Amphotericin B  was the most common medicine to treat amoebas. It’s inserted directly into the brain; however, this treatment usually fails. The CDC also has an investigational drug on study called Miltefosine for three free living amoebas including N. fowleri and it has had much better results.


About ycpmicro

My name is David Singleton, and I am an Associate Professor of Microbiology at York College of Pennsylvania. My main course is BIO230, a course taken by allied-health students at YCP. Views on this site are my own.

Posted on September 21, 2014, in Danger danger danger!, Guest Post. Bookmark the permalink. 6 Comments.

  1. As somebody who prefers warm bodies of water over cold ones, this article will definitely make me think twice about putting my head in the water. It’s somewhat scary to think about how it can live in so many environments, unbeknownst to people.

  2. I always wanted to get the ear of an infectious disease doc. I think back in 7th grade we learned that amoebae would revert from the third stage to the first stage if subjected to cold temperatures. If memory serves, the last US survivor was placed in a hypothermic induced coma. It would slow the amoebae down and then give the fungicidals more time to work… I hear they were looking into clorpromazine as a treatment. That ever pan out?

    • Tom–thanks for commenting! There were actually two US survivors in 2013, which was actually very surprising. Both patients were diagnosed early, which was likely critical, and both also received miltefosine as an experimental treatment. Miltefosine is used in the treatment of several other protozoan diseases (leishmaniasis, schistosomiasis), however has not been indicated for this use previously. Other than those two cases a year ago, there have only been two other case studies in the literature describing survival of primary amoebic encephalitis. One of them was on an episode of House.

  3. Thomas C. Barnes

    I’ve found my way back to this site and I am really impressed with your articles, Dave. Your writings have a rare balance of scholarship and accessibility… Keep ’em coming!

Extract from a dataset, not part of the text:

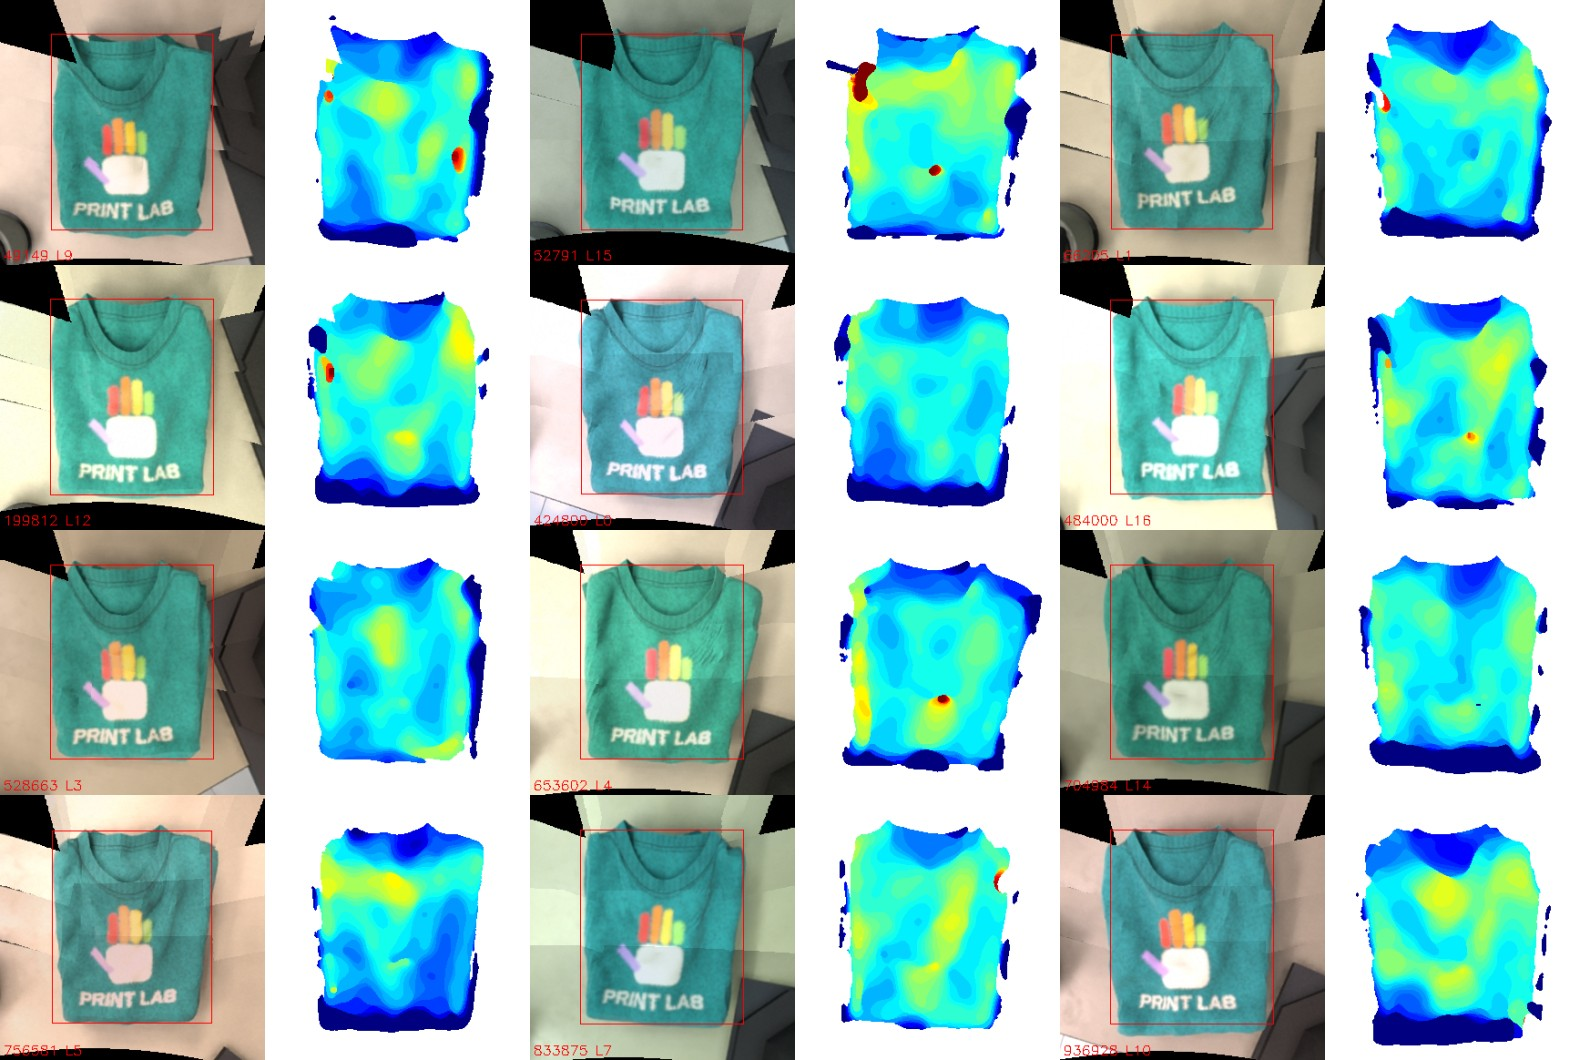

    I had come across another article about miltefosine being used for these 2 cases and, if I recall correctly, the author opined that treatment latency was a significant factor for predicting outcomes. The female patient started within 36 hours of symtom onset and made a full recovery; in contrast, the male survivor started the treatment a few days after onset and he will likely experience permanent CNS damage. I noted at the time that there was another variable – medically induced hypothermia. Female got it, male did not. (Of course, I think the treatment team was viewing the hypothermia as means to reduce intercranial pressure from the inflammation and NOT to regress the amoebae to their “dormant” state.) I was just wondering aloud whether cooling the host had that ancillary benefit. Definitely out of my league here, but I’ll be visiting far more frequently! I may start something similar for cognitive/biological psychology. Lots of things need debunking in my field too!

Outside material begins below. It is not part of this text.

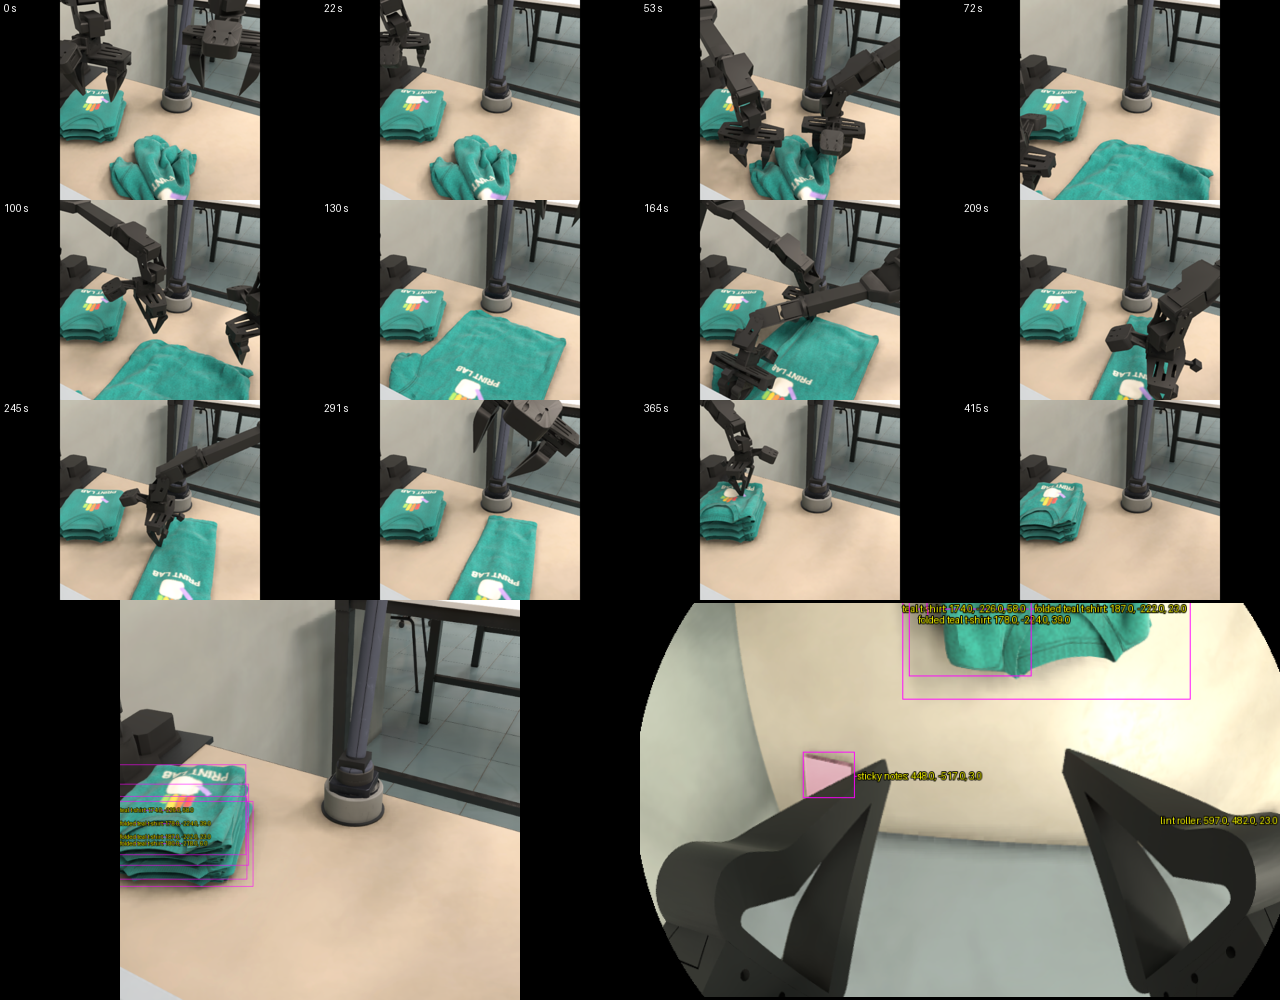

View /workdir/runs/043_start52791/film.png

    • Hi Tom, thanks a lot for the kind words! I started this up just about 4 years ago, initially as a personal writing exercise, plus as a mechanism to drive student engagement in the Nursing Micro course. I’m always happy to see people clicking in from FB or Twitter, that actually requires a conscious effort to click the link. For the students in my class, they are kind of a captive audience as I embed the WordPress blog into our college’s Learning Management System–the course site has this stuck in the middle. Currently, I am not getting to personally update as frequently as I do other times in the semester. There is a lot of interest in guest posting, like Maria above, with the enticement of bonus points. Fortunately, the students who take the time to find something find interesting topics to present!